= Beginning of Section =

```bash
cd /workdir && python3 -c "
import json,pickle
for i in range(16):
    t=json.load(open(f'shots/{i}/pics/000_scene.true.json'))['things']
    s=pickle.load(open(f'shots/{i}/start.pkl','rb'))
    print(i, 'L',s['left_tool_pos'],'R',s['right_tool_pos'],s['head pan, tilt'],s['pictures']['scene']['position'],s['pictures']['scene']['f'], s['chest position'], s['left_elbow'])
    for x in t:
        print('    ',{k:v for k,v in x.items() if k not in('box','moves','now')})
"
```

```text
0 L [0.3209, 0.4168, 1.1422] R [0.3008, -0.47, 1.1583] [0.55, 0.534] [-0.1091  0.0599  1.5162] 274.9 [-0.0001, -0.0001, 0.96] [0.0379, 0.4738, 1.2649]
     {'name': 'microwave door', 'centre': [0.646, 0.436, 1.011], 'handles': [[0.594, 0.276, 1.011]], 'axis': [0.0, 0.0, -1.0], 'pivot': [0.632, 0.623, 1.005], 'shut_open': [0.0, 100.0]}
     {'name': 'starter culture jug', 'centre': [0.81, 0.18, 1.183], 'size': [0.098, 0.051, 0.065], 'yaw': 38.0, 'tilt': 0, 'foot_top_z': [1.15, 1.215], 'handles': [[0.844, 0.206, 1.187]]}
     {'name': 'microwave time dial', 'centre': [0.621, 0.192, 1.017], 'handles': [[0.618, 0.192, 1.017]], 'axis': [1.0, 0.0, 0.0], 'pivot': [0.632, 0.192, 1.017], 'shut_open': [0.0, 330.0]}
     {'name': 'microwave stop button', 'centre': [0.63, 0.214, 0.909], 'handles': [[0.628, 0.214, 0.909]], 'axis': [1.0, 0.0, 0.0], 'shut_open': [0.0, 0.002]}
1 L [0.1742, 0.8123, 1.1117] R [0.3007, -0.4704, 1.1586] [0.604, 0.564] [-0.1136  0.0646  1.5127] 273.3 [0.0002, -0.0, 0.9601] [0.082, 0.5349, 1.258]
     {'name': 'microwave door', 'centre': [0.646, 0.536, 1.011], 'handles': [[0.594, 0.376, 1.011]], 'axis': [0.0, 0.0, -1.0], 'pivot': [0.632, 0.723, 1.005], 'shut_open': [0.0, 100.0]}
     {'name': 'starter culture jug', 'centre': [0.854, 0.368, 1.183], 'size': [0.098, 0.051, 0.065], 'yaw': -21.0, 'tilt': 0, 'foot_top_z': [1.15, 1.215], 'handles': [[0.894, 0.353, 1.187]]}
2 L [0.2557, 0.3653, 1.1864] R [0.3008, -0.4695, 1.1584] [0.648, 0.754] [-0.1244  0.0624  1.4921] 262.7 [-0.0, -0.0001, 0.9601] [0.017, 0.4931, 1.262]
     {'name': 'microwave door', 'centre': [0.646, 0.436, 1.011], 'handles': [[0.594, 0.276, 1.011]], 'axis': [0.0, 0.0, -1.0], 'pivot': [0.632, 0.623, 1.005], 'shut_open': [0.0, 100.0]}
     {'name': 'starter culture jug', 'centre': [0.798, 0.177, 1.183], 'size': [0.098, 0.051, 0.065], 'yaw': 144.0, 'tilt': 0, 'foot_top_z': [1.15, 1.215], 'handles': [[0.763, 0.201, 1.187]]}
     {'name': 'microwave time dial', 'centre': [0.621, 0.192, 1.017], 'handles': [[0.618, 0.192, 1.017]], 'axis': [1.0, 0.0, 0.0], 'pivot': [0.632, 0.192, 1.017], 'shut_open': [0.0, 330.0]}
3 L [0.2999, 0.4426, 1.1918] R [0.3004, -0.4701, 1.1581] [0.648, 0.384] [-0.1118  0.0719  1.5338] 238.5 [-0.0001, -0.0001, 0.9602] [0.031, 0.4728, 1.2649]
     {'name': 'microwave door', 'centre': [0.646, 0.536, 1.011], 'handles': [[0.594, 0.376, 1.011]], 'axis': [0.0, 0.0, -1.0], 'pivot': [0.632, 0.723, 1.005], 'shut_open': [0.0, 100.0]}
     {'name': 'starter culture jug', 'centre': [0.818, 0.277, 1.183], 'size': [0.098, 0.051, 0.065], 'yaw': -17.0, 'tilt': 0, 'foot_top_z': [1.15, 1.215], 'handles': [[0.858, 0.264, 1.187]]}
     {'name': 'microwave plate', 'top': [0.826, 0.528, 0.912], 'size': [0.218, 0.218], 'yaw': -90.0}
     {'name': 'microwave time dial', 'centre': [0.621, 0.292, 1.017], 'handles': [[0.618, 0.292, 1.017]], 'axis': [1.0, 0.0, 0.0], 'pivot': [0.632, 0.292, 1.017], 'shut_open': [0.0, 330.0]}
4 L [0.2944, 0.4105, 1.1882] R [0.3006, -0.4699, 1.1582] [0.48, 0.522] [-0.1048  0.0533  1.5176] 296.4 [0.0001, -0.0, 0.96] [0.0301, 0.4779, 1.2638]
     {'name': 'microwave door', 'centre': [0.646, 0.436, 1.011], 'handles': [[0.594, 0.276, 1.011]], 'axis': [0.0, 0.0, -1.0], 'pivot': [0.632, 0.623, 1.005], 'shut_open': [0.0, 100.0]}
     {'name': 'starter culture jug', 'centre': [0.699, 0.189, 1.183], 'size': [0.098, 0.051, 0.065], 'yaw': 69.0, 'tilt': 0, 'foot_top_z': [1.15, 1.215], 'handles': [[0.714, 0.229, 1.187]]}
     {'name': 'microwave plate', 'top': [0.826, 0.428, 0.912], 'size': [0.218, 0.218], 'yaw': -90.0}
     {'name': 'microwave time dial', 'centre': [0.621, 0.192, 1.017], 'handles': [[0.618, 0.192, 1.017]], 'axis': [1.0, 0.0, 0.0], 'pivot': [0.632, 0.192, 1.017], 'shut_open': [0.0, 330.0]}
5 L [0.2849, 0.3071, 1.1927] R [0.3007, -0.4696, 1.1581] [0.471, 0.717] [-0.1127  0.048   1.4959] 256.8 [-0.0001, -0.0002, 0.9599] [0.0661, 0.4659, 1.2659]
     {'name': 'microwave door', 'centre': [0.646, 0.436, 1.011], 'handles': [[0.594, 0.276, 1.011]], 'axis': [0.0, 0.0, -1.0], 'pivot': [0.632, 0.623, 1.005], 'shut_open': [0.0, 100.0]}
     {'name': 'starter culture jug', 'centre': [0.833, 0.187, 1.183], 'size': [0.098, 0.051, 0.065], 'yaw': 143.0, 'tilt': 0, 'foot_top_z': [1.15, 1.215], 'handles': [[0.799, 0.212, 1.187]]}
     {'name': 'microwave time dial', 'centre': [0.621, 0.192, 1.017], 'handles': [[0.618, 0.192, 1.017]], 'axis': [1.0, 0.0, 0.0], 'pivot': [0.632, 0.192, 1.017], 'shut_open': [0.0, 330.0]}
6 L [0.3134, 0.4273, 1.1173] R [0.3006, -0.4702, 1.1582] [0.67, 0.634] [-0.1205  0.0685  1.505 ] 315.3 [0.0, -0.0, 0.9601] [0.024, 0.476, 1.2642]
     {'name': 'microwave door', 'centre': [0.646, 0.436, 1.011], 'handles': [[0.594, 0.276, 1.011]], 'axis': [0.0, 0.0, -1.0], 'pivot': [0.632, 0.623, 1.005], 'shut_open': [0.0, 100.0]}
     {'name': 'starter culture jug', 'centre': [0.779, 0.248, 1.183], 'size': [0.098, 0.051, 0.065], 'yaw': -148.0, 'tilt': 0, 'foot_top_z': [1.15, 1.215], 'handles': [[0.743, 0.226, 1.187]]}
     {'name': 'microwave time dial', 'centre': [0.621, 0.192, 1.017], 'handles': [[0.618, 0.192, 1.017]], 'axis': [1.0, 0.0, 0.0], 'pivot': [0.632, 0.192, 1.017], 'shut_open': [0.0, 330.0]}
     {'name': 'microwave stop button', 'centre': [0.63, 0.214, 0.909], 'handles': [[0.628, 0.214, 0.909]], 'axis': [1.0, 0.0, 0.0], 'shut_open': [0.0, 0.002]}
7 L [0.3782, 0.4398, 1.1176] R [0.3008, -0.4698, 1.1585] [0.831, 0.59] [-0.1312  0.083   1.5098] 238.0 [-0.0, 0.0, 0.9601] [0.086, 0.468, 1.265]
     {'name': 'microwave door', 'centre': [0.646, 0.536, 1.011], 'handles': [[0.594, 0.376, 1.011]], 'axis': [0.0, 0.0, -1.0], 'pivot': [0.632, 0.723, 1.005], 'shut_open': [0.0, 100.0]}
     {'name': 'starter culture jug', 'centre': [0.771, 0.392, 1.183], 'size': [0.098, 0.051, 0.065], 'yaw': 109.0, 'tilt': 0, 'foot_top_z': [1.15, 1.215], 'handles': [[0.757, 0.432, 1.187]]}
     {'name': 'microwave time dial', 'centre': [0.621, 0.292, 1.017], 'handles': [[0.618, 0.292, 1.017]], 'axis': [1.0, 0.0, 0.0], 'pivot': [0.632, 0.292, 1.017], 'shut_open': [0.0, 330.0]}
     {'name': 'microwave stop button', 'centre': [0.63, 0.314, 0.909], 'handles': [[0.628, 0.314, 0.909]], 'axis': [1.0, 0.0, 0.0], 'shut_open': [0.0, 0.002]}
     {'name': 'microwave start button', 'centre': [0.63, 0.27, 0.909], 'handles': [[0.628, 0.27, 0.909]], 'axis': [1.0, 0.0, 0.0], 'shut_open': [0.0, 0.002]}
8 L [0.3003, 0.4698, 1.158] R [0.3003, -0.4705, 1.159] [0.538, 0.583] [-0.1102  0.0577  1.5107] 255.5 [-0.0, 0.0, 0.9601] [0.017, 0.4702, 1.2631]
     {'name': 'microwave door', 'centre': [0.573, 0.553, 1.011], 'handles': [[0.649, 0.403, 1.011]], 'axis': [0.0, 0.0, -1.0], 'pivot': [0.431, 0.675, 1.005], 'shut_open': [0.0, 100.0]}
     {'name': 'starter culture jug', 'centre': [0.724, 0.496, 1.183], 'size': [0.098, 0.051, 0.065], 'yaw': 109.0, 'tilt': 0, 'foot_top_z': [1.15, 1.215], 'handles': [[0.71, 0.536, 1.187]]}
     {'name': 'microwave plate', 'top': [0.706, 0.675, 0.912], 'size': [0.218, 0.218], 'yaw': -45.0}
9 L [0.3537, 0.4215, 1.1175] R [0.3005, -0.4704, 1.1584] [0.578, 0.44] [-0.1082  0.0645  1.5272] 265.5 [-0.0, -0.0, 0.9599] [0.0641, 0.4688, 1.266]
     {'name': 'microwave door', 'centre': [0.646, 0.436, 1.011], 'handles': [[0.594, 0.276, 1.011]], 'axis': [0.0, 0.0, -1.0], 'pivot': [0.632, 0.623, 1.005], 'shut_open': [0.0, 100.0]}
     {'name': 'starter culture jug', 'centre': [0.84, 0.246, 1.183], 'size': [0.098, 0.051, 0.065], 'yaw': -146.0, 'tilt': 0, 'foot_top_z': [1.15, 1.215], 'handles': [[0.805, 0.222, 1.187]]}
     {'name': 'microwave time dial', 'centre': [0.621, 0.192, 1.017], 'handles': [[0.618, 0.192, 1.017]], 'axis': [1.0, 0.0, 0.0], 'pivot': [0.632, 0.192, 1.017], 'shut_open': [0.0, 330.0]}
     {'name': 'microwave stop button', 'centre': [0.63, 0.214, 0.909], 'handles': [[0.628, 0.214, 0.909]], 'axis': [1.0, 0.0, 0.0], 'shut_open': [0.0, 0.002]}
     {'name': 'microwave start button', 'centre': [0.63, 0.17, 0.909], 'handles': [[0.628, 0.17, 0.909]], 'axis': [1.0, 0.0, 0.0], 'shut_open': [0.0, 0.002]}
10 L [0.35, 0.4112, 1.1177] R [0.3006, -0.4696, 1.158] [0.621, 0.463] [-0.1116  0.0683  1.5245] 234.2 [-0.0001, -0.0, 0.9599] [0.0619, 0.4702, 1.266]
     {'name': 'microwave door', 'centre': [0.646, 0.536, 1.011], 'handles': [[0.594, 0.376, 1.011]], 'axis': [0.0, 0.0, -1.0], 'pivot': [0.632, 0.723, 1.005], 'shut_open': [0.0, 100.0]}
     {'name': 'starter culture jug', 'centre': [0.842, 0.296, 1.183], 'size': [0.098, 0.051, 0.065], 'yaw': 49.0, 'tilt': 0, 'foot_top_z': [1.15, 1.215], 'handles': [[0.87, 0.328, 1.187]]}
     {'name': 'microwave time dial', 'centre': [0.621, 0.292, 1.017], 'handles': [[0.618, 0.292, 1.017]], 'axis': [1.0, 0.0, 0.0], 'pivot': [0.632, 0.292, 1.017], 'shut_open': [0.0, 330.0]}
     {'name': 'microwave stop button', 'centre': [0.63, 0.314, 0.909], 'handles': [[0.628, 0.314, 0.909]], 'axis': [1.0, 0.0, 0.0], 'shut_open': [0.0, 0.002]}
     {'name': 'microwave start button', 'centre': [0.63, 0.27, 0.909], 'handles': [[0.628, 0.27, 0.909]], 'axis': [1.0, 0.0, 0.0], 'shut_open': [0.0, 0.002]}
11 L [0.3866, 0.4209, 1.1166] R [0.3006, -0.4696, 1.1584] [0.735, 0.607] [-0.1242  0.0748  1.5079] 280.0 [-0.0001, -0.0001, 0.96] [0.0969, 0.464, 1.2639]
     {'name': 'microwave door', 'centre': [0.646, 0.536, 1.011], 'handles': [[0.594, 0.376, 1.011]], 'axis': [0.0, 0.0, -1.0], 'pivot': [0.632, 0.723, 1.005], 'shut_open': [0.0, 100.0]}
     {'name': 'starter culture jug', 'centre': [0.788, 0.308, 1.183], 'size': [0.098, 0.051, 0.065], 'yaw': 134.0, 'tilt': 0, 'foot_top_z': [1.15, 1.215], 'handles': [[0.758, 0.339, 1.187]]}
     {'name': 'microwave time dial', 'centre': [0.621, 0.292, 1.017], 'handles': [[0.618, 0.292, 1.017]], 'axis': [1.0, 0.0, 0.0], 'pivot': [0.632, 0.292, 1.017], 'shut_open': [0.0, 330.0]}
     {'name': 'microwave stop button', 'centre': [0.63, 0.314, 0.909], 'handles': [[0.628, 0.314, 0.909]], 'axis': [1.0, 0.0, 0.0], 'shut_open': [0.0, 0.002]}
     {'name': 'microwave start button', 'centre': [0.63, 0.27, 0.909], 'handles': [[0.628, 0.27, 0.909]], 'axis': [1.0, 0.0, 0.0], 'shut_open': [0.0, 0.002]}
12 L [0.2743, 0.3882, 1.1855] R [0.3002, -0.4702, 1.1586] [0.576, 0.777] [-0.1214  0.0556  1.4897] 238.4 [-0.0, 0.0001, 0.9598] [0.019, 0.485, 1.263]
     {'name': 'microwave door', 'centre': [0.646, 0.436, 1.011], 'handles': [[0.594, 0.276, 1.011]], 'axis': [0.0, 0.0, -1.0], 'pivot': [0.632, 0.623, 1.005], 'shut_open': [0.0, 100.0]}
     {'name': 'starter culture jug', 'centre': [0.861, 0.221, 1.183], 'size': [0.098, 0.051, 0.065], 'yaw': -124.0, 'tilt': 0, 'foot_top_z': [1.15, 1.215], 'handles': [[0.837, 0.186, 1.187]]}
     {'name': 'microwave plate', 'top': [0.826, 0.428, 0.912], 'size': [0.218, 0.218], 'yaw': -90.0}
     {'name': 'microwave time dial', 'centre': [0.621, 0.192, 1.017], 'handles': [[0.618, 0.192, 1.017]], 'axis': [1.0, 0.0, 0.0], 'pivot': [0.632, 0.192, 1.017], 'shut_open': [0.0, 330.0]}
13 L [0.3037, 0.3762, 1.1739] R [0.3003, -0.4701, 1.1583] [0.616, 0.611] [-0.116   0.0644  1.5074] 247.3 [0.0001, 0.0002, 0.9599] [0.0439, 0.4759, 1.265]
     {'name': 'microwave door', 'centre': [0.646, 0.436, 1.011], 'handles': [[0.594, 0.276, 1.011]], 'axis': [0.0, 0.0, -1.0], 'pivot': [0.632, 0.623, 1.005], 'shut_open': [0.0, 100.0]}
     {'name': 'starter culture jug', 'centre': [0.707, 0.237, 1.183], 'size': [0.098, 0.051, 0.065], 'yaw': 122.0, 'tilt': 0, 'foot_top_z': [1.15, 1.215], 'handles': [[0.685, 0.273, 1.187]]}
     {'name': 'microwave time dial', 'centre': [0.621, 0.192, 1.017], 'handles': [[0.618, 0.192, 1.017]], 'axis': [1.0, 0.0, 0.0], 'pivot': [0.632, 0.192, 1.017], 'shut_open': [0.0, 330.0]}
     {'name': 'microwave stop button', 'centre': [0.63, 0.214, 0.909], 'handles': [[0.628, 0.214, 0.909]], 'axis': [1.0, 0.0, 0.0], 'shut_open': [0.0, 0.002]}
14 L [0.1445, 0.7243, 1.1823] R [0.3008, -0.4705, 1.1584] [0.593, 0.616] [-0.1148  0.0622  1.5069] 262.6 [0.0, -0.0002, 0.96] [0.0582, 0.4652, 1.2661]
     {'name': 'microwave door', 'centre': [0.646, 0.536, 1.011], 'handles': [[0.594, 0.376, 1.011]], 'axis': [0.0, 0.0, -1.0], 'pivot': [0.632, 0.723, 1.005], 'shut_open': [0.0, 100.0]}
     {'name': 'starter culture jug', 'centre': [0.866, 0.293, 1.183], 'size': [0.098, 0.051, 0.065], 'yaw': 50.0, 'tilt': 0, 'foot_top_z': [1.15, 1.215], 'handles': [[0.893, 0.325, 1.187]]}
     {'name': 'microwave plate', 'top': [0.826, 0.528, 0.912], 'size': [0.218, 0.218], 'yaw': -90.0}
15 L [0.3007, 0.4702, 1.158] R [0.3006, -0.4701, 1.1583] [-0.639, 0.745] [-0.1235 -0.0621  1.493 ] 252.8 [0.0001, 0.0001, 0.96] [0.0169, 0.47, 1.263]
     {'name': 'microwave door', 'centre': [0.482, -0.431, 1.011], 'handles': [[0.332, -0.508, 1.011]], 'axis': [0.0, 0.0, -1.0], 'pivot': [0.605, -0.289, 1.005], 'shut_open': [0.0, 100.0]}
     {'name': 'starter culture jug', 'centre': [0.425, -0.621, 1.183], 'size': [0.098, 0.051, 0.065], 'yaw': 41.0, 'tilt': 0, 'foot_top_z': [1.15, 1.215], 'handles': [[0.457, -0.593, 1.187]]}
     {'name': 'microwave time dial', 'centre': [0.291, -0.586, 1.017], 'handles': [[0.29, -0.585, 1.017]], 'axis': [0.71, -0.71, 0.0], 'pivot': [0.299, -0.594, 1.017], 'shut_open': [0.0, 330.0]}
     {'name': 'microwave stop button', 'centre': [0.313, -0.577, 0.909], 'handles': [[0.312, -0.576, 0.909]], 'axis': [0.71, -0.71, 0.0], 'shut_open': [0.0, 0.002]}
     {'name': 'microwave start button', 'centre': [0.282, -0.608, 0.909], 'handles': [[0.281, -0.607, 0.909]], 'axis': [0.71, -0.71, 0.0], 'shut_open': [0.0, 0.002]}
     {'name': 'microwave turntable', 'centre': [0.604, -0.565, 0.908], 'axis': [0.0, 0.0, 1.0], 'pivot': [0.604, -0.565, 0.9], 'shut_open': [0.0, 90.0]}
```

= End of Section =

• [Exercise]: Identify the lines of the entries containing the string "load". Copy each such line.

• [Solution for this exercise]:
    t=json.load(open(f'shots/{i}/pics/000_scene.true.json'))['things']
    s=pickle.load(open(f'shots/{i}/start.pkl','rb'))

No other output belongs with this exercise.